Tuesday, September 06, 2016

New Study Refutes E-Cigarette Gateway Hypothesis

A new study published in the American Journal of Preventive Medicine refutes the hypothesis that e-cigarettes serve as a gateway to smoking among nonsmoking youth.

In the study, Dr. Kenneth Warner of the University of Michigan analyzed data from the 2014 Monitoring the Future survey. While previous studies, conducted by the Centers for Disease Control and Prevention (CDC) have only considered whether youth had used an e-cigarette in the past month, Dr. Warner examined the actual frequency of e-cigarette use during the past month.

The study found that among 12th grade never smokers, 6.5% had used e-cigarettes in the past month. However, only 0.7% of never smokers reported vaping on 20 or more days in the past month. The predominant pattern of e-cigarette use among nonsmoking youth was vaping about once a week or less.

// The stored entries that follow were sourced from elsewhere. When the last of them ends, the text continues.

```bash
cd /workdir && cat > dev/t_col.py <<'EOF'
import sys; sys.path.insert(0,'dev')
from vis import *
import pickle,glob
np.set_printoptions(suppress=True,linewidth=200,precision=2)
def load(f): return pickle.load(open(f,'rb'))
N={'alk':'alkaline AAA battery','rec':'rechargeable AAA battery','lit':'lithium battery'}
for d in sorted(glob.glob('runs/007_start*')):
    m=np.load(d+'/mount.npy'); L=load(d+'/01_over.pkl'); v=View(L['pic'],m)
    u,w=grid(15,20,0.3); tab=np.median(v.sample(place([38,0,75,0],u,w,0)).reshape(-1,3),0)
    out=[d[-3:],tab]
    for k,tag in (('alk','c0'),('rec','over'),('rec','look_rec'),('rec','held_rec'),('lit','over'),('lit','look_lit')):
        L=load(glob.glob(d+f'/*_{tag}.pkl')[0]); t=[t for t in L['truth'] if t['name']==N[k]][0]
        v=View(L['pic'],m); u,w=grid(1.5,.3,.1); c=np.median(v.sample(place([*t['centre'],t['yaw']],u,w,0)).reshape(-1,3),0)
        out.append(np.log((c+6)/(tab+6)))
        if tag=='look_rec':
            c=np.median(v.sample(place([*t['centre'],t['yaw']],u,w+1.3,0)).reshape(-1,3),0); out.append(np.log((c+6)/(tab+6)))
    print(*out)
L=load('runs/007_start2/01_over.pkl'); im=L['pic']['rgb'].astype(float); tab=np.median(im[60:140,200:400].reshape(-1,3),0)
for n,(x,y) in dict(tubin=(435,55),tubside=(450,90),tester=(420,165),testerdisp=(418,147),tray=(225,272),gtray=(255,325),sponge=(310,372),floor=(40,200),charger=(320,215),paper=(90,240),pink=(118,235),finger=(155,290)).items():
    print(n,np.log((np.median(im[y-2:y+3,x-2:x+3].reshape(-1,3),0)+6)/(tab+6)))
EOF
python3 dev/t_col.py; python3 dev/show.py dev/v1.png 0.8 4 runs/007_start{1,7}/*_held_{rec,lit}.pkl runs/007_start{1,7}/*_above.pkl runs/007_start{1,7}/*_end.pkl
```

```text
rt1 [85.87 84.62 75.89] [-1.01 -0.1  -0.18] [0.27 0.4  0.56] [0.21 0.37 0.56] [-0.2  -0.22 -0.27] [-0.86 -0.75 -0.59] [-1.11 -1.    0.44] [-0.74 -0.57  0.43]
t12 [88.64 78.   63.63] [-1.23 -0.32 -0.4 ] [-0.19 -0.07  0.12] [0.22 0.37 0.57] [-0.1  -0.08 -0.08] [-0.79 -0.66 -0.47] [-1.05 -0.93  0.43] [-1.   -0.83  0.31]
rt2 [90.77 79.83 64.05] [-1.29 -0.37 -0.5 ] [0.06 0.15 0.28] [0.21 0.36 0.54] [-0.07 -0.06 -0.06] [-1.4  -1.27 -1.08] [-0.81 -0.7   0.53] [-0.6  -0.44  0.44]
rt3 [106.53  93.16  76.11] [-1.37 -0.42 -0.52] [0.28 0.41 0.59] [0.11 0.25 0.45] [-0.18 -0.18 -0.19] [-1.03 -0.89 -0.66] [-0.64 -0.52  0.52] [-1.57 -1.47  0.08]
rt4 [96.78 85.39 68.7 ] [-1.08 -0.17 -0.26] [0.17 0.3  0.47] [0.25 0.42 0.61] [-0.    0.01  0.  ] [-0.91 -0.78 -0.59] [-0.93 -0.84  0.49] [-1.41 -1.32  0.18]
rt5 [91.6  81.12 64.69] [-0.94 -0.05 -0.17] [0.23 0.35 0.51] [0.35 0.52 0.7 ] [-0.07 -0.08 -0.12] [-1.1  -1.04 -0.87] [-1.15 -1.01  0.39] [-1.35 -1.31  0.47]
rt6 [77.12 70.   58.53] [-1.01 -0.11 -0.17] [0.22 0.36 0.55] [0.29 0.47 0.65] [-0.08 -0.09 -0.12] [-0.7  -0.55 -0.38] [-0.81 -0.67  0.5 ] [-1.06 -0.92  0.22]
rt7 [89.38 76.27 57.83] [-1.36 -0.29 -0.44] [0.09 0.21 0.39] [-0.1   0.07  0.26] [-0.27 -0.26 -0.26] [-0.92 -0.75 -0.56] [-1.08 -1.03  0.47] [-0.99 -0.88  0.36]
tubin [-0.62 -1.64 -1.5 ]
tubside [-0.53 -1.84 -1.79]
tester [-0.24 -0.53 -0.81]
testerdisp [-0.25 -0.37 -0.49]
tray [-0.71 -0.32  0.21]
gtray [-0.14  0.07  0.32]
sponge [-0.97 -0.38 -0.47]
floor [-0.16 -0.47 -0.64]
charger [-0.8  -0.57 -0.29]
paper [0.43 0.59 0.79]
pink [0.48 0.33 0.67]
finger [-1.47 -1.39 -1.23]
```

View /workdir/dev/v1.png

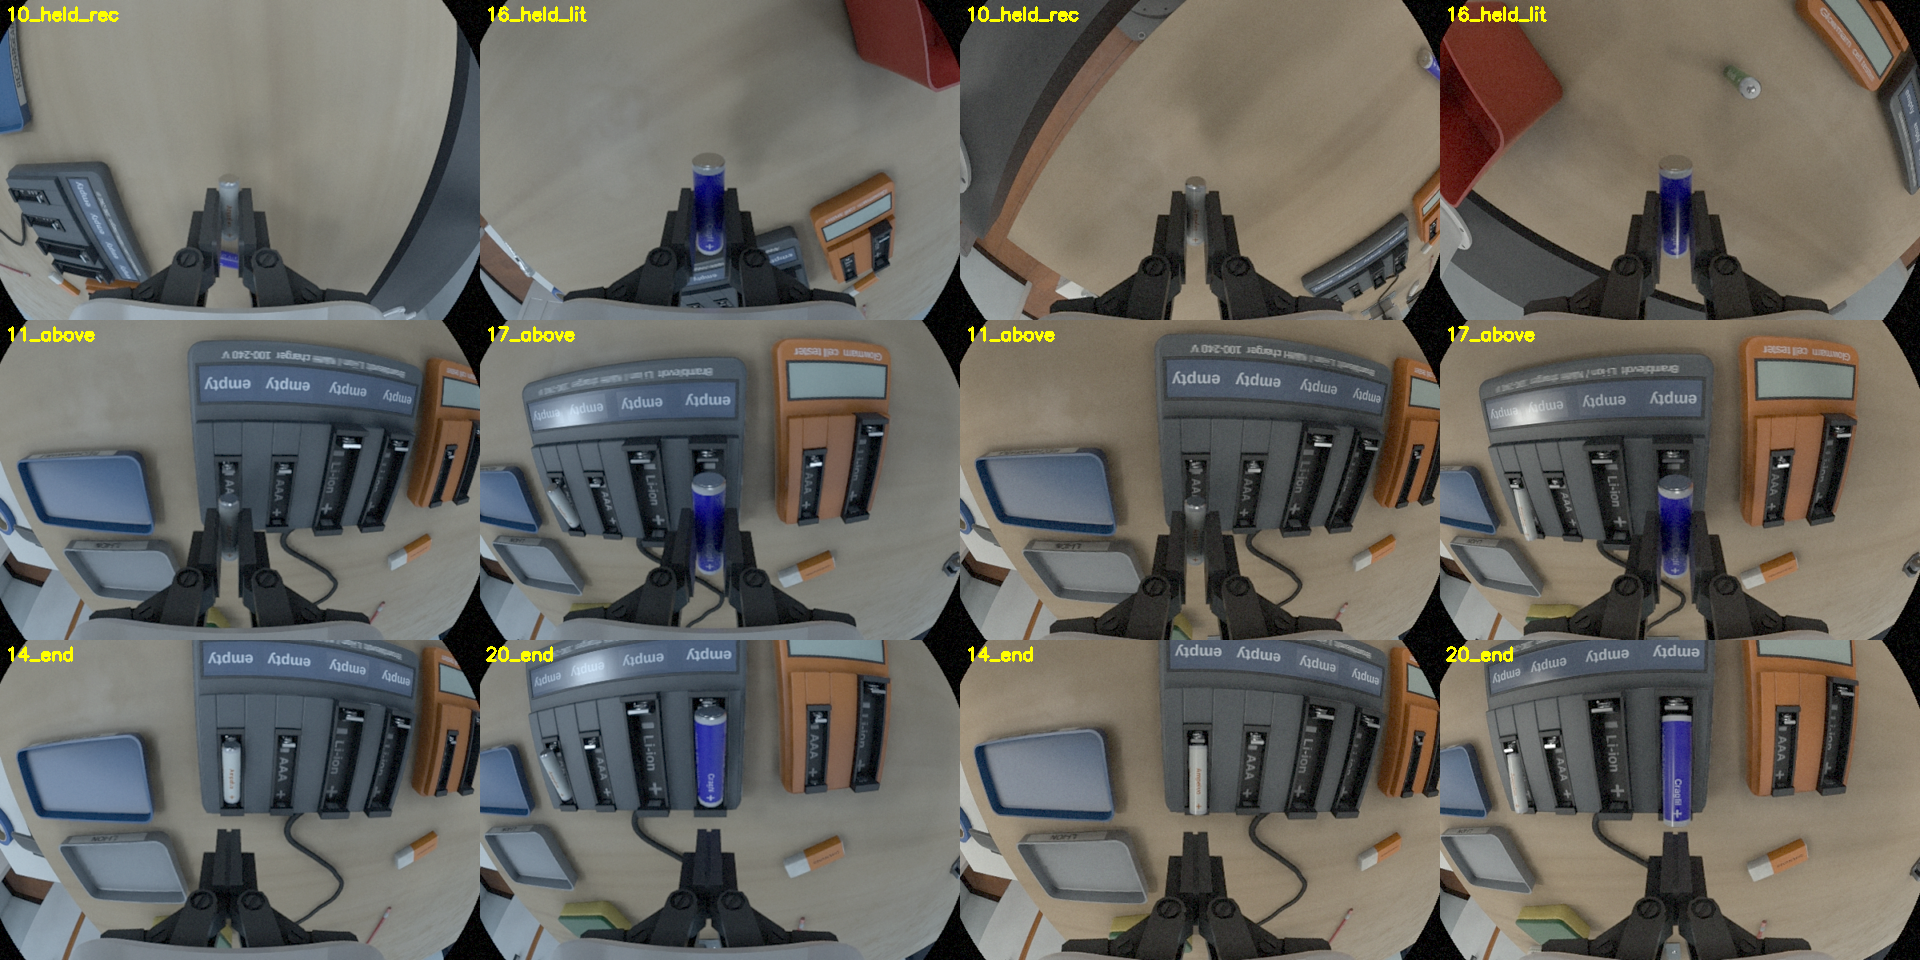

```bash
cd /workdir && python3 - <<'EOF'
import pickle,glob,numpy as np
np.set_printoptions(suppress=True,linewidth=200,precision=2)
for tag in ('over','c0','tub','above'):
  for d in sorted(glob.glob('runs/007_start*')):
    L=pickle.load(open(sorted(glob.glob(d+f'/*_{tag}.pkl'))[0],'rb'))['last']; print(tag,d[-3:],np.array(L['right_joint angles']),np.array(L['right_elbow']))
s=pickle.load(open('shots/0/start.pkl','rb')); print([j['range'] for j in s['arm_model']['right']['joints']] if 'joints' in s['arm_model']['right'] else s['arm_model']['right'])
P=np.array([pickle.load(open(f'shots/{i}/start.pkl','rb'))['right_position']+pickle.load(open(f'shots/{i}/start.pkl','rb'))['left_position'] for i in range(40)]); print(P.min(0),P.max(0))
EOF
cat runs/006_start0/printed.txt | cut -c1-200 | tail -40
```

The study concludes that: "Never smokers were highly unlikely to have used e-cigarettes, and of those who did, the majority used e-cigarettes only 1-2 days."

The Rest of the Story

This study should help ease the concerns of those worried about e-cigarettes addicting youth nonsmokers and leading them along a gateway which ends with life-long smoking addiction. Only a very small percentage of nonsmokers were found to be vaping regularly, with only 0.7% vaping at a level that could potentially represent addiction. These findings provide no support for the theory that e-cigarettes are a gateway to smoking. Combined with the fact that youth smoking has dramatically fallen during a period when e-cigarette use among youth is skyrocketing, these findings refute the gateway hypothesis and show that the claims being made by many anti-smoking groups and agencies, including the CDC, are false.

The rest of the story is that it is time for CDC director Dr. Thomas Frieden to retract his statement that: "Many teens who start with e-cigarettes may be condemned to struggling with a lifelong addiction to nicotine and conventional cigarettes." It is high time that the CDC stop lying to the public about this critical issue.